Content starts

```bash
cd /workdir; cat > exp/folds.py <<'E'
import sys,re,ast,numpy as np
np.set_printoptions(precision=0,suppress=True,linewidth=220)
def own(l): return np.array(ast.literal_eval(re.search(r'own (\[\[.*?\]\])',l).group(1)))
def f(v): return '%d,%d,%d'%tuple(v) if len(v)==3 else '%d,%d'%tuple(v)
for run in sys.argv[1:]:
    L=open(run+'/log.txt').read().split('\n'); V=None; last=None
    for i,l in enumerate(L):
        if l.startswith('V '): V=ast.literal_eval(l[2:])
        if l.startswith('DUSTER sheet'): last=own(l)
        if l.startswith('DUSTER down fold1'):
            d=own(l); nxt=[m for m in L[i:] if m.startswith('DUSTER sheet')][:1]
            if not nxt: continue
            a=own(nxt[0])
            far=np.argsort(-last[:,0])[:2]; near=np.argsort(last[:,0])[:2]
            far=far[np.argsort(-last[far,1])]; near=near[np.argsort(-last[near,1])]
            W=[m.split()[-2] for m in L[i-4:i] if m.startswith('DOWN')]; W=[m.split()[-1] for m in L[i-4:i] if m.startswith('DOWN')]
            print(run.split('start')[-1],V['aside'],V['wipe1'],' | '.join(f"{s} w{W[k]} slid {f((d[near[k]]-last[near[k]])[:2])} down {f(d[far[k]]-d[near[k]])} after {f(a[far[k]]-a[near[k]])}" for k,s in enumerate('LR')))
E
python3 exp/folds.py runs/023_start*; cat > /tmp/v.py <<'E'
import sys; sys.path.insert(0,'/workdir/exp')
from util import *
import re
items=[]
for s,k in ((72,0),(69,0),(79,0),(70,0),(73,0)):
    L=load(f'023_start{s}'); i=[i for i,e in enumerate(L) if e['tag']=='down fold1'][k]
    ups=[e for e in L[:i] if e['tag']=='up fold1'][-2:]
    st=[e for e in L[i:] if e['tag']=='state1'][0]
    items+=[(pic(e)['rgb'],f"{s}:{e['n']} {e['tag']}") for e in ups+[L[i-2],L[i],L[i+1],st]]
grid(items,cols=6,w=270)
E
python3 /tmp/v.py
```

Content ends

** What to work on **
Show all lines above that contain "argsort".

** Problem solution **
            far=np.argsort(-last[:,0])[:2]; near=np.argsort(last[:,0])[:2]
            far=far[np.argsort(-last[far,1])]; near=near[np.argsort(-last[near,1])]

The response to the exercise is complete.